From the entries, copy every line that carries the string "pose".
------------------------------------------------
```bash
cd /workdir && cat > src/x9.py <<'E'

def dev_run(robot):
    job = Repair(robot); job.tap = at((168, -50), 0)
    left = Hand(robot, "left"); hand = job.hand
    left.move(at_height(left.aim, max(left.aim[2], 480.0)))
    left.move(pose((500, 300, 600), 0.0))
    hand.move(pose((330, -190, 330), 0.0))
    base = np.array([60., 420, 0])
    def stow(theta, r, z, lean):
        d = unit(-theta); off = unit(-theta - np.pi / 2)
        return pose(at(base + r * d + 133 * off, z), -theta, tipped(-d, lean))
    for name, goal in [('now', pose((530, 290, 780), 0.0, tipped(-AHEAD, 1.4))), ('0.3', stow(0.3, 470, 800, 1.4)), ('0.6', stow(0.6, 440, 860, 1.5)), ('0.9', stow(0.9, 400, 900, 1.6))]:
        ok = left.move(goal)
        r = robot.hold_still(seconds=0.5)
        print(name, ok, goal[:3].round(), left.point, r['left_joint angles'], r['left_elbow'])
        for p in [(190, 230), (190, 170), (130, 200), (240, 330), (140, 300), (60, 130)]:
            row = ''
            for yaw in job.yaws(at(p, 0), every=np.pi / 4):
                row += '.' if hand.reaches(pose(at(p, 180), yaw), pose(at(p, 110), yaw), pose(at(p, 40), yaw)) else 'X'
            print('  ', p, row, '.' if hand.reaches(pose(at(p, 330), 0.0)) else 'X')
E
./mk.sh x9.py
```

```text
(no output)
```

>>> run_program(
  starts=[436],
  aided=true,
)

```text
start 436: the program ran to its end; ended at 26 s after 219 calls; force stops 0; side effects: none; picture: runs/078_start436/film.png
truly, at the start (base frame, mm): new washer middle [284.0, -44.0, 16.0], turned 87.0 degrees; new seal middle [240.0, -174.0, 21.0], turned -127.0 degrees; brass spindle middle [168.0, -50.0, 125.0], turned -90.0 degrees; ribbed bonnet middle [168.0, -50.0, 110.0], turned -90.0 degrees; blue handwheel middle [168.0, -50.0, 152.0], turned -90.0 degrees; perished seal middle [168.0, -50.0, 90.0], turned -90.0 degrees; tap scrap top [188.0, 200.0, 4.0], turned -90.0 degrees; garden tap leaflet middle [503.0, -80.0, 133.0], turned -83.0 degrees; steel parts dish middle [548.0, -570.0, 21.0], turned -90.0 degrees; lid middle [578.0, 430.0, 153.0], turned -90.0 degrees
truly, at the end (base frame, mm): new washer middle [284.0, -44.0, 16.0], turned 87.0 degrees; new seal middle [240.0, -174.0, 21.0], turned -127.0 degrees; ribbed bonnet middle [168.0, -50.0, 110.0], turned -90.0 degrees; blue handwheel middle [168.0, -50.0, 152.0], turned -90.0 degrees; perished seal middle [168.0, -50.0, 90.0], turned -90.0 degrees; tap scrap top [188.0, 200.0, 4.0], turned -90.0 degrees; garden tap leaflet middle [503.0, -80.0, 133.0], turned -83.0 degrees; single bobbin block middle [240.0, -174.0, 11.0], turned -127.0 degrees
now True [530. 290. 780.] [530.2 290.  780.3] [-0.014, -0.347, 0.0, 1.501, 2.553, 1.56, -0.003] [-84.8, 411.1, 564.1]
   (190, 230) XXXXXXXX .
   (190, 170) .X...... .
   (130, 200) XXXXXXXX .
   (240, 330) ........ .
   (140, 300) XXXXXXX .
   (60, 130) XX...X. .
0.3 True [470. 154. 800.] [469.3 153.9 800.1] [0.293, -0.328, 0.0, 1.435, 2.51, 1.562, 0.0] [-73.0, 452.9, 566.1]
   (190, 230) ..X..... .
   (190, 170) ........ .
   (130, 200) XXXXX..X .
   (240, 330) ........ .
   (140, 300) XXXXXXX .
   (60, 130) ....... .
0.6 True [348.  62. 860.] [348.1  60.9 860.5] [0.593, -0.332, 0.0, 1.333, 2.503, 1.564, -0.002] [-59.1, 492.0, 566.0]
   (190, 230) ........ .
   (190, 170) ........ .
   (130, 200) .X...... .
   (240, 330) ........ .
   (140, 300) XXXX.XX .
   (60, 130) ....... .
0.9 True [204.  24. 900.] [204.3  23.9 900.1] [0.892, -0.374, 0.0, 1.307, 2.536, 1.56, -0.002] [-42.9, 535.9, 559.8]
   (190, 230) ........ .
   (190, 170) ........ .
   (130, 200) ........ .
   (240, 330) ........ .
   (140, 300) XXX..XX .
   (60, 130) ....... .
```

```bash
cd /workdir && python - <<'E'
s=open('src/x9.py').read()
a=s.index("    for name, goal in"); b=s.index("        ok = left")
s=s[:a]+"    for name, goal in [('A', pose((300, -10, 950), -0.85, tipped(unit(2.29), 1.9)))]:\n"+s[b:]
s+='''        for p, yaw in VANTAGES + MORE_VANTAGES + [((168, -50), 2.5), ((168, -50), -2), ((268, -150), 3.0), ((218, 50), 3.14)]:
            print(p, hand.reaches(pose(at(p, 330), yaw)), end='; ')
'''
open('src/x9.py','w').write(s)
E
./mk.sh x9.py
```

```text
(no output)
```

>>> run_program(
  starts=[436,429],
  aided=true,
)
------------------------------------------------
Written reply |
    left.move(pose((500, 300, 600), 0.0))
    hand.move(pose((330, -190, 330), 0.0))
        return pose(at(base + r * d + 133 * off, z), -theta, tipped(-d, lean))
    for name, goal in [('now', pose((530, 290, 780), 0.0, tipped(-AHEAD, 1.4))), ('0.3', stow(0.3, 470, 800, 1.4)), ('0.6', stow(0.6, 440, 860, 1.5)), ('0.9', stow(0.9, 400, 900, 1.6))]:
                row += '.' if hand.reaches(pose(at(p, 180), yaw), pose(at(p, 110), yaw), pose(at(p, 40), yaw)) else 'X'
            print('  ', p, row, '.' if hand.reaches(pose(at(p, 330), 0.0)) else 'X')
s=s[:a]+"    for name, goal in [('A', pose((300, -10, 950), -0.85, tipped(unit(2.29), 1.9)))]:\n"+s[b:]
            print(p, hand.reaches(pose(at(p, 330), yaw)), end='; ')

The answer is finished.